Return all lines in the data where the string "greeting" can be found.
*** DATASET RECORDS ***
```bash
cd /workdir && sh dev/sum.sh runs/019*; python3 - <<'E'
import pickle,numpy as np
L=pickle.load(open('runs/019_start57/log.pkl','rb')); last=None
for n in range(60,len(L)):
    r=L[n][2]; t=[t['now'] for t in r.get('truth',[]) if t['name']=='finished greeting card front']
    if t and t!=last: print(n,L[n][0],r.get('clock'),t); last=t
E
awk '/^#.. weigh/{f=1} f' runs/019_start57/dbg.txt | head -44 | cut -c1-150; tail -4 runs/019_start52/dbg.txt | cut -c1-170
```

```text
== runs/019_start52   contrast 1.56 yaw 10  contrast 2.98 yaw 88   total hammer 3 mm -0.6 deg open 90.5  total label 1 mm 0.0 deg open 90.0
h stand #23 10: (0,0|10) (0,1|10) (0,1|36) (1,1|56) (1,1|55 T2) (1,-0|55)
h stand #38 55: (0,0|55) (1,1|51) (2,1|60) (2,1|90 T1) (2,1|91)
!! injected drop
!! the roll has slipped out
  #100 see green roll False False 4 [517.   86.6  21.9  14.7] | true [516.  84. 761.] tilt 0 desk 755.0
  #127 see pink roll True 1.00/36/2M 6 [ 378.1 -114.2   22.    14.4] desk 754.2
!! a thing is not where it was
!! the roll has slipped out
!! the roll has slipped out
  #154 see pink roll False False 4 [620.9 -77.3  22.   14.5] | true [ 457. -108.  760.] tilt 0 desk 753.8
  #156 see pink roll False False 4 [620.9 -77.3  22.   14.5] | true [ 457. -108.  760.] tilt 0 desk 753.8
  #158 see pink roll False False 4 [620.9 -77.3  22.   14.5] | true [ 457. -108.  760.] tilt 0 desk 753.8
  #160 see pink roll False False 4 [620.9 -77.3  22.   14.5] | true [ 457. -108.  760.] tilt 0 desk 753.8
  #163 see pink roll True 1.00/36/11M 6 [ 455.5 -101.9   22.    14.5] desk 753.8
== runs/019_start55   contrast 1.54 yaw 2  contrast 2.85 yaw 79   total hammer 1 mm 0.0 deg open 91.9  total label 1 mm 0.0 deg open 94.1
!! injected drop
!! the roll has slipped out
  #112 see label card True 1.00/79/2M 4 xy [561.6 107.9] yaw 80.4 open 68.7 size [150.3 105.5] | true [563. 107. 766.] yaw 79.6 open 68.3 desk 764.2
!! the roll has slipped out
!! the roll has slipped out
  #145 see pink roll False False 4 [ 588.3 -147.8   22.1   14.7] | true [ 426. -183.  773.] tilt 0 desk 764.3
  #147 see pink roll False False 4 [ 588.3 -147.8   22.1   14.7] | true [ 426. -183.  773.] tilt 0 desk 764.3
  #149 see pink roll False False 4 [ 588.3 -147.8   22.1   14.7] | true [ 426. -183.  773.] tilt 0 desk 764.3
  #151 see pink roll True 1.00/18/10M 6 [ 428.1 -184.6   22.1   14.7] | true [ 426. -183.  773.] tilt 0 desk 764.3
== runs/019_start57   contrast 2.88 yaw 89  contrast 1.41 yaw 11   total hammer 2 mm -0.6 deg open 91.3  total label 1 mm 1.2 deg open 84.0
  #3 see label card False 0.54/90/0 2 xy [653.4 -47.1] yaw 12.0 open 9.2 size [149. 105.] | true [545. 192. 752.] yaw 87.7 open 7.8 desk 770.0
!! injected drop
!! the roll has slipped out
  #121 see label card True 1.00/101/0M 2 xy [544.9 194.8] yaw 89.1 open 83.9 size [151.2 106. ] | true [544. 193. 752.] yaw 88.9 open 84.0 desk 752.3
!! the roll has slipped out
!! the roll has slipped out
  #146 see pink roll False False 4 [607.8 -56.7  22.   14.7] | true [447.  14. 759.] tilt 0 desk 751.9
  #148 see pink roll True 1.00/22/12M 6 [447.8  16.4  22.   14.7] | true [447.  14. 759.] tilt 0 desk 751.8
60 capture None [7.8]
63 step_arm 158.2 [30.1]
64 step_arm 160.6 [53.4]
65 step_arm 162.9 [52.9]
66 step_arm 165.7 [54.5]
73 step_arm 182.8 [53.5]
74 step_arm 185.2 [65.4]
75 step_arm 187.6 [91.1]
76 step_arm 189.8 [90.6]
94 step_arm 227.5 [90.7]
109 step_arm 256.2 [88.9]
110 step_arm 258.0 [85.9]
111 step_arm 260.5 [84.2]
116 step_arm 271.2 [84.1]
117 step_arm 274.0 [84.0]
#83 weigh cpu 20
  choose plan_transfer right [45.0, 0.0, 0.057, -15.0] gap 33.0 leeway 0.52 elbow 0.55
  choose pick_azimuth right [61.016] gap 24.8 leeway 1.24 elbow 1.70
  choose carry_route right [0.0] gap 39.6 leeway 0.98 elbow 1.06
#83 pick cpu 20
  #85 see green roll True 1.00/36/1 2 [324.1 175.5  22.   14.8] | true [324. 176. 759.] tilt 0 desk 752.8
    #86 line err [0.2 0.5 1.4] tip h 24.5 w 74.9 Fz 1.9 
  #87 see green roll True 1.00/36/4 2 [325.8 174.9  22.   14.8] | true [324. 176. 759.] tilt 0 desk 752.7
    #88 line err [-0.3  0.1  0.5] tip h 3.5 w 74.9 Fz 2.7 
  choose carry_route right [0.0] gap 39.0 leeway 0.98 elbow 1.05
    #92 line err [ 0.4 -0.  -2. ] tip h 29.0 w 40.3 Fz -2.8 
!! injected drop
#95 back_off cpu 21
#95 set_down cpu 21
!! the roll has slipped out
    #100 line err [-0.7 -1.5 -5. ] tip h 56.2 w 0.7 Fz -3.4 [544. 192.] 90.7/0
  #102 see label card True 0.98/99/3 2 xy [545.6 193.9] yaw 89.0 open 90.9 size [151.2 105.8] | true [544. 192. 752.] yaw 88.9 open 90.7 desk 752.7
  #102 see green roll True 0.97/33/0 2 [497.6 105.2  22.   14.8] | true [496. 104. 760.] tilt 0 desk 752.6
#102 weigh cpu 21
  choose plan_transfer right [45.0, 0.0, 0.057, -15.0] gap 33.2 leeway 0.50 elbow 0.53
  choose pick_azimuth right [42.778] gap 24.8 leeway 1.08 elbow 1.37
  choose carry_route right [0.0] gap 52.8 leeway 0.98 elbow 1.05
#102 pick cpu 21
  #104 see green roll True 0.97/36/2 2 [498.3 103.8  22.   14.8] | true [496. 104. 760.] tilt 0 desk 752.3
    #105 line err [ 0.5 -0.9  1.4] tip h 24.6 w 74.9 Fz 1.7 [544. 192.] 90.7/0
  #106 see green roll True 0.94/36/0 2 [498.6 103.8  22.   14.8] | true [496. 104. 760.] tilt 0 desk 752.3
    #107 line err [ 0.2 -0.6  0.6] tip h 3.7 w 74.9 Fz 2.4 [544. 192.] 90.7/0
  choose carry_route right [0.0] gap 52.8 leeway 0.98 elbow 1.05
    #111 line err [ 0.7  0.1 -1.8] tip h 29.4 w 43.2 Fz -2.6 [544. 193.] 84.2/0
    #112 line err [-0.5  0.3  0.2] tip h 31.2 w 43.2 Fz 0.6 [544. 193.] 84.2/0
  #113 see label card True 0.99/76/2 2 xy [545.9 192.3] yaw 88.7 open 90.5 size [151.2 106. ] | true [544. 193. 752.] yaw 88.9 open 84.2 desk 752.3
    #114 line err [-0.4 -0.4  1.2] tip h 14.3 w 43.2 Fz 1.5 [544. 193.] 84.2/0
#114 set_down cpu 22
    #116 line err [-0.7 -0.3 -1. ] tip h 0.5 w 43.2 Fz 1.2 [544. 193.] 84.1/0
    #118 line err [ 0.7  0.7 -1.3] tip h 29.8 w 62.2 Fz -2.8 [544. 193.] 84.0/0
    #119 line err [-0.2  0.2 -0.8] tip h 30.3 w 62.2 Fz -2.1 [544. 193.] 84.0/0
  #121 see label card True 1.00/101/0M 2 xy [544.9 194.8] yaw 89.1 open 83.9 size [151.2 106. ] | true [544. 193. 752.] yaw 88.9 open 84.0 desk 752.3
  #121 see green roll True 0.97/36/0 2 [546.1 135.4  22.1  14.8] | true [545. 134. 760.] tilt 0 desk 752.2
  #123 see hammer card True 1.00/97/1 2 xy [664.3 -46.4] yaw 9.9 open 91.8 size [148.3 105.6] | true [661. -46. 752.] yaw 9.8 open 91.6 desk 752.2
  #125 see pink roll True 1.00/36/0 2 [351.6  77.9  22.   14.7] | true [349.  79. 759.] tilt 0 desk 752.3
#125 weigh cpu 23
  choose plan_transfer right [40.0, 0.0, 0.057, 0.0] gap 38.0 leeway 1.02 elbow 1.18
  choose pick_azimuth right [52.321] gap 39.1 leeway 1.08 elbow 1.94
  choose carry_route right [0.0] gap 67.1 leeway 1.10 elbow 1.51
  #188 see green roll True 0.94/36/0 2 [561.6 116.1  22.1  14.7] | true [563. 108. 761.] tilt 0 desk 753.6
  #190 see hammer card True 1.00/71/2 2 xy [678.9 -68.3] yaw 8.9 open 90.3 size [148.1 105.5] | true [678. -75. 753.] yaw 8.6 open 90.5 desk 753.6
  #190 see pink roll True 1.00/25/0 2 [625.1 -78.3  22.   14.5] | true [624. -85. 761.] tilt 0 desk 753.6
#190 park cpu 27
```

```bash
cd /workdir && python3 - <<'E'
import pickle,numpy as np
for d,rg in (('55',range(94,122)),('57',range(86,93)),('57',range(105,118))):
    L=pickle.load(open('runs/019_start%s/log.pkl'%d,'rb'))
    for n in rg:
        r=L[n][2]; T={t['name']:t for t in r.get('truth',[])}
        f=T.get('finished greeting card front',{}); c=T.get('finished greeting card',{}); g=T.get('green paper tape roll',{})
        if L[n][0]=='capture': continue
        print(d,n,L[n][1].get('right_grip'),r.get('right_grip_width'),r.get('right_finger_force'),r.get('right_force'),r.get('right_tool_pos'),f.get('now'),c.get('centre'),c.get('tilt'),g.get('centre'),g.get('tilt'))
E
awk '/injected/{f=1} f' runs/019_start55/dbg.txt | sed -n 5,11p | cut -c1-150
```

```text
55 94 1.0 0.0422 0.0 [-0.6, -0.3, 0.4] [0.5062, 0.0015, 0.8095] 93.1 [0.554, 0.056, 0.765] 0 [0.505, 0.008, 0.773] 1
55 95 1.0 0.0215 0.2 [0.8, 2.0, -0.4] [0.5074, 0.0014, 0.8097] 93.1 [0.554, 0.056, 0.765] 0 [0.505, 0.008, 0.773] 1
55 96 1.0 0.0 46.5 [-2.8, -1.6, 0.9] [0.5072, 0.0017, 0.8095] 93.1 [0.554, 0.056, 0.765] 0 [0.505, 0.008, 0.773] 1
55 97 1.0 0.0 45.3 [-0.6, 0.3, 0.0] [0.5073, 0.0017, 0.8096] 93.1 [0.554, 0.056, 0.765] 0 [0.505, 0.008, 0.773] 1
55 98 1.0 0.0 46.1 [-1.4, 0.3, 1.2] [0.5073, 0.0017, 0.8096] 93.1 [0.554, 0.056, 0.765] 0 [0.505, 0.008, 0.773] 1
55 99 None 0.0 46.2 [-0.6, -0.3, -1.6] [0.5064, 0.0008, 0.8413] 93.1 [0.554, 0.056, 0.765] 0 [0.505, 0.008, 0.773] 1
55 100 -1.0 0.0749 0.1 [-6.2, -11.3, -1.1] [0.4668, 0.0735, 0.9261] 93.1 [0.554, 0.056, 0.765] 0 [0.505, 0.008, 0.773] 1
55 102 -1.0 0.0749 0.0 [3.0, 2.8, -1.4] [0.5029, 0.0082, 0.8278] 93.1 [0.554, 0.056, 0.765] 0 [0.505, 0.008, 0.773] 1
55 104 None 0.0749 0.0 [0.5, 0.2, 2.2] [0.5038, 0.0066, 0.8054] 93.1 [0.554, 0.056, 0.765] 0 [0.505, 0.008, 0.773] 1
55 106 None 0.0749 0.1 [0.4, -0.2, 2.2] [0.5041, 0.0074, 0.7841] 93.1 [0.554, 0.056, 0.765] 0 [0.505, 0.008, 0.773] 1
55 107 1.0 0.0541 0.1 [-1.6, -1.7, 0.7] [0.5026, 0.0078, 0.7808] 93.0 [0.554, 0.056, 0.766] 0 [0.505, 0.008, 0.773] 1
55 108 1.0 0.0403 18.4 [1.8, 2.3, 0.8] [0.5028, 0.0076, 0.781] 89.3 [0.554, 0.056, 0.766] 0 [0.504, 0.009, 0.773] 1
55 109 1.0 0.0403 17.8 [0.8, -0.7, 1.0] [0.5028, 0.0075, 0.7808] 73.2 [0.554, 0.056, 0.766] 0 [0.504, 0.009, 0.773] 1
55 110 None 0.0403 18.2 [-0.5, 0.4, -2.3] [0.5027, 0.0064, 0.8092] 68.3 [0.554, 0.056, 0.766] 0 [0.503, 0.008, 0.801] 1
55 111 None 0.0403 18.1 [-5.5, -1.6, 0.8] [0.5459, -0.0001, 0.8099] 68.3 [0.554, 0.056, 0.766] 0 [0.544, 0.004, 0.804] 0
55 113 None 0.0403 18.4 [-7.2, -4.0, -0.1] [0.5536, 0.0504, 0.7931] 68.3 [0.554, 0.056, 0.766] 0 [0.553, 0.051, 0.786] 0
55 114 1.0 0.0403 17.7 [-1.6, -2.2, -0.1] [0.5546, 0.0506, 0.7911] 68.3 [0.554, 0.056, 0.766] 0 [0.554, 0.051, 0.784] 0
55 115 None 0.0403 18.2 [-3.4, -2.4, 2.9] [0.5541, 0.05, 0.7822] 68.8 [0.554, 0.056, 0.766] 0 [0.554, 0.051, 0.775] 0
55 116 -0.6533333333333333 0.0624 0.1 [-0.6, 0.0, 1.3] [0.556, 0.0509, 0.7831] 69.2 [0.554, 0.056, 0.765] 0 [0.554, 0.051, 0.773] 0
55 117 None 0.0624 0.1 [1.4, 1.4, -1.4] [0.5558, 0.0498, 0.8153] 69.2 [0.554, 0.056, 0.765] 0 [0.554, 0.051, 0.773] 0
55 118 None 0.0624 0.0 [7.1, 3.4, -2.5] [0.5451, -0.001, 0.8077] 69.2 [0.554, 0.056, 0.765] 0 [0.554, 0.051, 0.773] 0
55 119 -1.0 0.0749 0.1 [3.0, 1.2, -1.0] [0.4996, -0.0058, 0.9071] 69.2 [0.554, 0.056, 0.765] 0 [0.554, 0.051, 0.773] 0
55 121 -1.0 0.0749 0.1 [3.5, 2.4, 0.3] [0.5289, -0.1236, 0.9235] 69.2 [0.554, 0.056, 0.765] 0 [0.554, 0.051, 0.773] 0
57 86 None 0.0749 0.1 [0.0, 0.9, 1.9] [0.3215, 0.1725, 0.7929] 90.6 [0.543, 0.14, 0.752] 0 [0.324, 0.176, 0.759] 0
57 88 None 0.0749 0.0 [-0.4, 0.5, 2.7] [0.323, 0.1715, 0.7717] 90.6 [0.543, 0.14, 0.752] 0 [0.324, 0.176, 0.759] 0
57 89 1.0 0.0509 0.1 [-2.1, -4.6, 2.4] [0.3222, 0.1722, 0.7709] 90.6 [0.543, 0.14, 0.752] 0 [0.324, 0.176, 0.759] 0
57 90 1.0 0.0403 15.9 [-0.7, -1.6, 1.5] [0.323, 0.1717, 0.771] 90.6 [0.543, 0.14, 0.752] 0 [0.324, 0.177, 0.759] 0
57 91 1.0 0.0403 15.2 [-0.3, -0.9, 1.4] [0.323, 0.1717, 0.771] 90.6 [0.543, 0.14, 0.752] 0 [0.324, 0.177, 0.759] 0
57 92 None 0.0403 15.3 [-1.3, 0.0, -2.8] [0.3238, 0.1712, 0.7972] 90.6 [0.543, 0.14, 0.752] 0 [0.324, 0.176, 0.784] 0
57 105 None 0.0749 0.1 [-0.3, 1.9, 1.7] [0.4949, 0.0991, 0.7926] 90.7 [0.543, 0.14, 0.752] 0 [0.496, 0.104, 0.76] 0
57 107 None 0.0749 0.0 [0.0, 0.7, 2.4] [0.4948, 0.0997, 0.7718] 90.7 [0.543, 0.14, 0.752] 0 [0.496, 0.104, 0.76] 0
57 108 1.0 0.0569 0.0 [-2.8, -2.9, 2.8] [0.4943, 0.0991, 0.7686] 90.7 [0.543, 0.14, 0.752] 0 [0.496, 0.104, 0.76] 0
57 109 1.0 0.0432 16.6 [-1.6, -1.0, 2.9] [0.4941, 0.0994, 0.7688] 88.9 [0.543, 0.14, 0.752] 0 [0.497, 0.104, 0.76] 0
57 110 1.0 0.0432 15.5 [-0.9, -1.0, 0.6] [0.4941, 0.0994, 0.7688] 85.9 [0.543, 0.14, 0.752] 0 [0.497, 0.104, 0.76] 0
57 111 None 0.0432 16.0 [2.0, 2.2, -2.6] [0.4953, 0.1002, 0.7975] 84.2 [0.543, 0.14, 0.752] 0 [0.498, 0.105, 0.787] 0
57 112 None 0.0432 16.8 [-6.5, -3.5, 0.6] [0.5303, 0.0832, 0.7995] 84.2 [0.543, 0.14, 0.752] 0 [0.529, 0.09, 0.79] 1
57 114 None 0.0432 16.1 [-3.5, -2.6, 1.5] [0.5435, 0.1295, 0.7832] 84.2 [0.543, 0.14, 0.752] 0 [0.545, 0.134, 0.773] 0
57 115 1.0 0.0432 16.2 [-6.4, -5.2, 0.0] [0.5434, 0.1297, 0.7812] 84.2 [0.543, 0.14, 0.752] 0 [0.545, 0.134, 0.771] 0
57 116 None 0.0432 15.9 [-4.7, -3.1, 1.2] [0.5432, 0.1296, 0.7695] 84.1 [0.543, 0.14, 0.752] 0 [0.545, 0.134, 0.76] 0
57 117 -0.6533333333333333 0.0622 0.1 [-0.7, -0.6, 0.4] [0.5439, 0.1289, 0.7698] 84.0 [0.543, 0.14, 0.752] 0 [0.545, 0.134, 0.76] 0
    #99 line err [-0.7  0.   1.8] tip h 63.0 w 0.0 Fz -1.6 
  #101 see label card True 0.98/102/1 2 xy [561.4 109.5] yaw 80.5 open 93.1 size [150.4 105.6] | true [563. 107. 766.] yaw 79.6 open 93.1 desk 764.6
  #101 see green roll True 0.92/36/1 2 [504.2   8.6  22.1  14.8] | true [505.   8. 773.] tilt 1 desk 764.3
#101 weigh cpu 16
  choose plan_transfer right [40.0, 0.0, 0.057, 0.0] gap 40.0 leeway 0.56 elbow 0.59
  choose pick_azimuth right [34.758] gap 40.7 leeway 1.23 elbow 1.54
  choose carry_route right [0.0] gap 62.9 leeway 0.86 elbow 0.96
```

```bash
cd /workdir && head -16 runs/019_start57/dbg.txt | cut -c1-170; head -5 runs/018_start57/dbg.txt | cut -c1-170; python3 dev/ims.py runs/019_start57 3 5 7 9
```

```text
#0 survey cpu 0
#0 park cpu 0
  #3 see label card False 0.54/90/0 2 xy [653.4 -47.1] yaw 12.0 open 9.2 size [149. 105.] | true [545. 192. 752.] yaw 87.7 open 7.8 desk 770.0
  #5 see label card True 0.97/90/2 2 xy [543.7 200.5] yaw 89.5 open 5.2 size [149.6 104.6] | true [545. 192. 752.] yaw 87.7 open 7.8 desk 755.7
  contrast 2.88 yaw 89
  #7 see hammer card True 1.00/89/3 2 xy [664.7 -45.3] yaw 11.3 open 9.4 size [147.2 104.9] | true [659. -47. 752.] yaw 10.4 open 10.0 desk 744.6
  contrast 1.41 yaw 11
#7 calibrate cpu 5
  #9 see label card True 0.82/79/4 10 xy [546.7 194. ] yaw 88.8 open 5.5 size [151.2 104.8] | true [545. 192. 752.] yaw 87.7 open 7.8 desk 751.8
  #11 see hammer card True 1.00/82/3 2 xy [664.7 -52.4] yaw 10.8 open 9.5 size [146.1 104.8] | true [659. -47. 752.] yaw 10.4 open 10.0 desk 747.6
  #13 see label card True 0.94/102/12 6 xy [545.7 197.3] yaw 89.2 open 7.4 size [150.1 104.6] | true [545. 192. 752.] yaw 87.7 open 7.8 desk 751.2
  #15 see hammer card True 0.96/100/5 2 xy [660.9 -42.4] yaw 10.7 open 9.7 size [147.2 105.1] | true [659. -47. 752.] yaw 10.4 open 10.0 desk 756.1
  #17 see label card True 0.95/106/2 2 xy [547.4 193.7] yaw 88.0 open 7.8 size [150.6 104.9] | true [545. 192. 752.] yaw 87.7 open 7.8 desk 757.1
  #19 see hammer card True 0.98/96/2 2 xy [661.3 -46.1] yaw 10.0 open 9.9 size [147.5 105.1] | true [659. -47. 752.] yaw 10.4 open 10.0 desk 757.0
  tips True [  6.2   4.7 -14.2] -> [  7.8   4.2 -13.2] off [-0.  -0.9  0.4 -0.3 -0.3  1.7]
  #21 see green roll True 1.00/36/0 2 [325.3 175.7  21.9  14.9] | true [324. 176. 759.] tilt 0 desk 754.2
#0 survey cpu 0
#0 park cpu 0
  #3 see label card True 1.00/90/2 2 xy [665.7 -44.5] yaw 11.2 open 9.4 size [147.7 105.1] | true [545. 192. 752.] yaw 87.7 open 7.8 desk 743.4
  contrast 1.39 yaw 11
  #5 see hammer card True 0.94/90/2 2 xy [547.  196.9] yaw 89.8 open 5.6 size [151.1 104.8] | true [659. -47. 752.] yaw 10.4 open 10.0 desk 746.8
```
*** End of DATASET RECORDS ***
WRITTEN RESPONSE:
    r=L[n][2]; t=[t['now'] for t in r.get('truth',[]) if t['name']=='finished greeting card front']
        f=T.get('finished greeting card front',{}); c=T.get('finished greeting card',{}); g=T.get('green paper tape roll',{})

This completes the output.